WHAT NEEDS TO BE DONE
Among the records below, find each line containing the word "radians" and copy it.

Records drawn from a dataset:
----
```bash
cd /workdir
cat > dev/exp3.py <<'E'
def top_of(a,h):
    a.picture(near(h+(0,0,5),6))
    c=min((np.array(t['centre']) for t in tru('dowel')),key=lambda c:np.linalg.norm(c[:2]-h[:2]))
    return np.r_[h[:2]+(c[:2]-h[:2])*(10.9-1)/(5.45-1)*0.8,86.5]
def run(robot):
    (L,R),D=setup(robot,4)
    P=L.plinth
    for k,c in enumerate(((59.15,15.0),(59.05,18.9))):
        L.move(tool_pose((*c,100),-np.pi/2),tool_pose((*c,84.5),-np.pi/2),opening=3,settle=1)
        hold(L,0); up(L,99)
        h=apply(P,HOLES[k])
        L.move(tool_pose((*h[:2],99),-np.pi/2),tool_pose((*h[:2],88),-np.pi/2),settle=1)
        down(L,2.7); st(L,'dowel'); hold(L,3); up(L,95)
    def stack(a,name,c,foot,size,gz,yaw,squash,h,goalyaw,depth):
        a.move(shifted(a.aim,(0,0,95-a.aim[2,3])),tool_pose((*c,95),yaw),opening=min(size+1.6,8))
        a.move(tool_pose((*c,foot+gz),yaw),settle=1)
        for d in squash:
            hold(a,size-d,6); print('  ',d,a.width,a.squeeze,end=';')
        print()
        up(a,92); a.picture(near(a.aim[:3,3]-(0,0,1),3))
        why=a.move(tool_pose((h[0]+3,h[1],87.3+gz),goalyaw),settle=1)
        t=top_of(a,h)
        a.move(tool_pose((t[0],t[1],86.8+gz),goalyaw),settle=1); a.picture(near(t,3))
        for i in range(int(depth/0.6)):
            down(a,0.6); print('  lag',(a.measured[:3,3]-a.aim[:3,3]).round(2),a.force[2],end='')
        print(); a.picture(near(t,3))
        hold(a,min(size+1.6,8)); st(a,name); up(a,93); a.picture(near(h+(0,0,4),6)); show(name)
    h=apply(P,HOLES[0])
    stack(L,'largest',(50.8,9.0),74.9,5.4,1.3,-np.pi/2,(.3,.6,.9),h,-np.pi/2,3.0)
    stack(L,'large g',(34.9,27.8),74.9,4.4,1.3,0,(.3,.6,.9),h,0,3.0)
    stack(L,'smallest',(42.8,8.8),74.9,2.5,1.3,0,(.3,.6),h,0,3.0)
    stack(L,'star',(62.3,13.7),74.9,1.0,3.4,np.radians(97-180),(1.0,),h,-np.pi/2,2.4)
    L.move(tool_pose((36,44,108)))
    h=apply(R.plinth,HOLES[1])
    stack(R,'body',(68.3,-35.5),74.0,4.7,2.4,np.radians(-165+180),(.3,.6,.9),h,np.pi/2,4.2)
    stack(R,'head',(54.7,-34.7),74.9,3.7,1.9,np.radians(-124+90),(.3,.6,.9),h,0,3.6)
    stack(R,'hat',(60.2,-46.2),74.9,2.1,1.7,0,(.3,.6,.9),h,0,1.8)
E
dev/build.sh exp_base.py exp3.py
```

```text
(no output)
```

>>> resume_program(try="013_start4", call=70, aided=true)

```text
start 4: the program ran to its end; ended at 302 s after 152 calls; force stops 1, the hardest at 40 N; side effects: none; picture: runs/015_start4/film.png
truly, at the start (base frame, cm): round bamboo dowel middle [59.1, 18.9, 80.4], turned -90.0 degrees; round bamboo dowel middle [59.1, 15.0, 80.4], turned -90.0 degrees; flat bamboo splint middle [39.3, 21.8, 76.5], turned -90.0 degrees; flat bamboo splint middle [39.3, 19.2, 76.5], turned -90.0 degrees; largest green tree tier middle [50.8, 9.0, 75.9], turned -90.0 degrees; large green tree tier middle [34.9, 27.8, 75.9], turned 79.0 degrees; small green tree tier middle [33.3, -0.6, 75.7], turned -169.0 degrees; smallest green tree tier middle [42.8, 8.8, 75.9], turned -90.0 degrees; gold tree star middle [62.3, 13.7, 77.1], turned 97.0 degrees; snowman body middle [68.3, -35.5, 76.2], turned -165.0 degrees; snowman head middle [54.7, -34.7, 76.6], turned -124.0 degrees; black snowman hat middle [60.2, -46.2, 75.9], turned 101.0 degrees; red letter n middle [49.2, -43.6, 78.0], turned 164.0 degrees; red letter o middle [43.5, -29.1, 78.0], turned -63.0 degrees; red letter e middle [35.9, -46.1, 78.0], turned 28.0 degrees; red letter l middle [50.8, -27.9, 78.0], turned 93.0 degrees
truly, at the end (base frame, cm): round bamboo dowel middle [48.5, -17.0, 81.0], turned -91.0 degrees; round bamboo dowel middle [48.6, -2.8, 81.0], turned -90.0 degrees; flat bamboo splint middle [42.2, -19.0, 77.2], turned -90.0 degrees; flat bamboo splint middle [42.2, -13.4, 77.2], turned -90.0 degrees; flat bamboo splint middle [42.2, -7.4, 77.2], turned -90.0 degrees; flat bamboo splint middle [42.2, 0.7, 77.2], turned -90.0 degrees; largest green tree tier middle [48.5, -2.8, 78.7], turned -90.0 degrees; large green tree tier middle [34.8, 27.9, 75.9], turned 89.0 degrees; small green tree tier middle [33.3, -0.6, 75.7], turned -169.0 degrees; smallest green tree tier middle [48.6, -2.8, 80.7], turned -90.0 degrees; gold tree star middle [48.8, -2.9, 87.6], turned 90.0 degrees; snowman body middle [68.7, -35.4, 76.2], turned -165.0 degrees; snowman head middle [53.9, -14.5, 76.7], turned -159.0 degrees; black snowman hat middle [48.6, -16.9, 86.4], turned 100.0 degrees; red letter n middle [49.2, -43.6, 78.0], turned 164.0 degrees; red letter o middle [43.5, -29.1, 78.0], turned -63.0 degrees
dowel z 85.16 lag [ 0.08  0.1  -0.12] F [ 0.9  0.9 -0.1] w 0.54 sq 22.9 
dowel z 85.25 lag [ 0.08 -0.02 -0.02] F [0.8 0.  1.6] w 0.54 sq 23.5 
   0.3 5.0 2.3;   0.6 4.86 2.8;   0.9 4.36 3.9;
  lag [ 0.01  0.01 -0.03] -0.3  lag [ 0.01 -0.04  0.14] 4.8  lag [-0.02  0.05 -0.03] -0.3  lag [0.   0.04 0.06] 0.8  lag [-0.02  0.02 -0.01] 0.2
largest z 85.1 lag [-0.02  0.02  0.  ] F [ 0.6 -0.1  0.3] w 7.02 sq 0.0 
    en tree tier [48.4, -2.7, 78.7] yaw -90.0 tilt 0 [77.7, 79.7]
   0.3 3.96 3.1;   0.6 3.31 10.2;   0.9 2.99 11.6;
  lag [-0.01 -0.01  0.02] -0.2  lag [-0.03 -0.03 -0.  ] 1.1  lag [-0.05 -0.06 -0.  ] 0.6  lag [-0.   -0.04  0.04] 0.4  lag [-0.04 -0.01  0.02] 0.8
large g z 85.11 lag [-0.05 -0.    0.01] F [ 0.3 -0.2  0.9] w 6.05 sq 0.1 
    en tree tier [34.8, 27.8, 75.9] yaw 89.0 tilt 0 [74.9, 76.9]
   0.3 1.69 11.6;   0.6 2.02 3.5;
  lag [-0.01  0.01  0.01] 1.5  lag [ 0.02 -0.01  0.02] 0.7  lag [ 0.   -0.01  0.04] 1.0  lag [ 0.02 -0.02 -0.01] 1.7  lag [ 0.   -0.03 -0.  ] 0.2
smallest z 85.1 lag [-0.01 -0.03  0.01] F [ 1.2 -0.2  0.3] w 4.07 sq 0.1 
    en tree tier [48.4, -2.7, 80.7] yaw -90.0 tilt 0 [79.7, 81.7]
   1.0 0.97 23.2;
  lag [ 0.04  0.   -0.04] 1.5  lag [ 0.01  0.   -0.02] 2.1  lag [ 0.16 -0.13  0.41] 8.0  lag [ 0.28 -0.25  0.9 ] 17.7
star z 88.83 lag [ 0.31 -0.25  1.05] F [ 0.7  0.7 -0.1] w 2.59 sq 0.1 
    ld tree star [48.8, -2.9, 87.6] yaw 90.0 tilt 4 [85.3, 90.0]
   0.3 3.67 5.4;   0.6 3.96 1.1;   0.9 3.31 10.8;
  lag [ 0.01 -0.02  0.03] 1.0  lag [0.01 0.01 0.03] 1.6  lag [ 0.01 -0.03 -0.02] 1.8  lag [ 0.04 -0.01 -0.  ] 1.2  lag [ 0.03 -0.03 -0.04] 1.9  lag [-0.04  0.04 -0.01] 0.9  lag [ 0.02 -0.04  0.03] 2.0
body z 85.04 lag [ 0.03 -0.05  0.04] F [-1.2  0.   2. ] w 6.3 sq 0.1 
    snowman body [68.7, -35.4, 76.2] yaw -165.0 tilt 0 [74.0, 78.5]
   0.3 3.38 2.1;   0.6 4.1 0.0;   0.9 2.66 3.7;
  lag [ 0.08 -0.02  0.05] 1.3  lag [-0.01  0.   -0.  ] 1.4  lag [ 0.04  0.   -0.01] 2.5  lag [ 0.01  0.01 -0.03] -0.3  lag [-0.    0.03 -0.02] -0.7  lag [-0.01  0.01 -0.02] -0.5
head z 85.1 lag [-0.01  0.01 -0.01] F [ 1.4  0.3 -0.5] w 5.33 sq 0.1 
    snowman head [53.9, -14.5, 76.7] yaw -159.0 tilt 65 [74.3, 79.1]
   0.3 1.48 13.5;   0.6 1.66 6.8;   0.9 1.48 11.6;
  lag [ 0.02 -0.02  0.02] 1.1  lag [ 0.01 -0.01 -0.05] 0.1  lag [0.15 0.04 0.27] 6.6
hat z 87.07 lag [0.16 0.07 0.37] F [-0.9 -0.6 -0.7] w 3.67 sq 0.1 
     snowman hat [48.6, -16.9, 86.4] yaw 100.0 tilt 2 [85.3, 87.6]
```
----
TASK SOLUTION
    stack(L,'star',(62.3,13.7),74.9,1.0,3.4,np.radians(97-180),(1.0,),h,-np.pi/2,2.4)
    stack(R,'body',(68.3,-35.5),74.0,4.7,2.4,np.radians(-165+180),(.3,.6,.9),h,np.pi/2,4.2)
    stack(R,'head',(54.7,-34.7),74.9,3.7,1.9,np.radians(-124+90),(.3,.6,.9),h,0,3.6)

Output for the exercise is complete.